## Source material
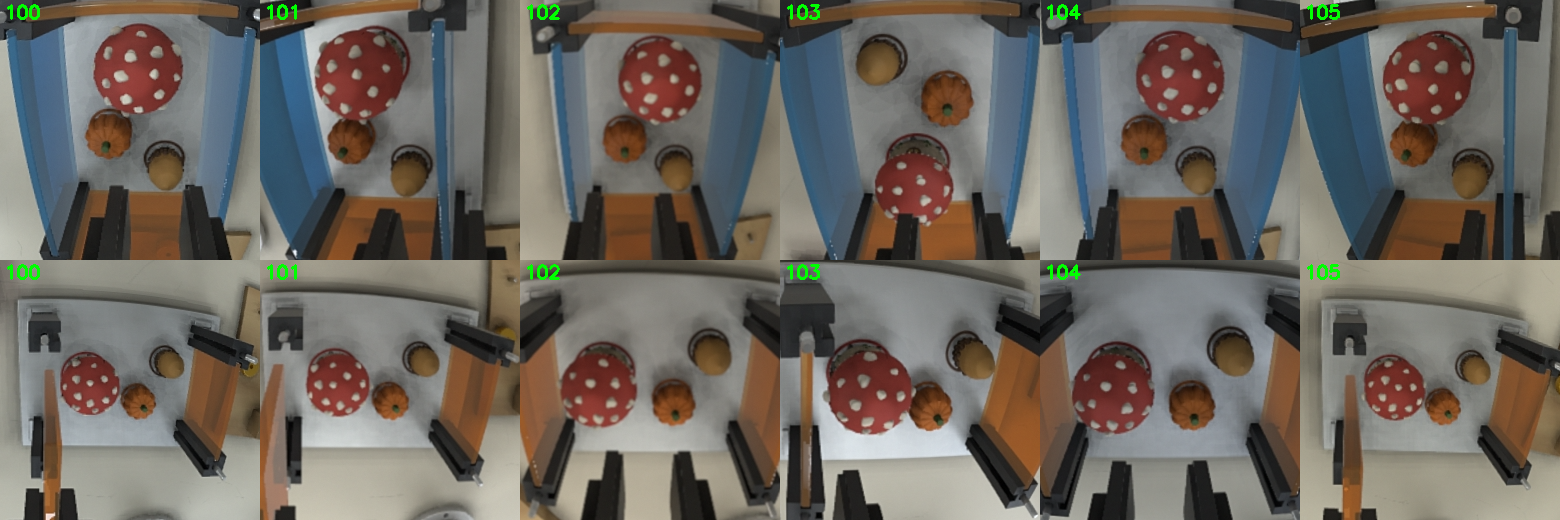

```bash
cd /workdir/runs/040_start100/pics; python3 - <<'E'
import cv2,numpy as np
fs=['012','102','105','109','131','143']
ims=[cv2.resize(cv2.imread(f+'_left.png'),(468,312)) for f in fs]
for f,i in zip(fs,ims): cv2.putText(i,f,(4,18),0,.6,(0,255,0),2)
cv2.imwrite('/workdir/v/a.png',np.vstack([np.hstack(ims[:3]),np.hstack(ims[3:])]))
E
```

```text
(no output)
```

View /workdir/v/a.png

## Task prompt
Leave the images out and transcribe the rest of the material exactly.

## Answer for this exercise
```bash
cd /workdir/runs/040_start100/pics; python3 - <<'E'
import cv2,numpy as np
fs=['012','102','105','109','131','143']
ims=[cv2.resize(cv2.imread(f+'_left.png'),(468,312)) for f in fs]
for f,i in zip(fs,ims): cv2.putText(i,f,(4,18),0,.6,(0,255,0),2)
cv2.imwrite('/workdir/v/a.png',np.vstack([np.hstack(ims[:3]),np.hstack(ims[3:])]))
E
```

```text
(no output)
```

View /workdir/v/a.png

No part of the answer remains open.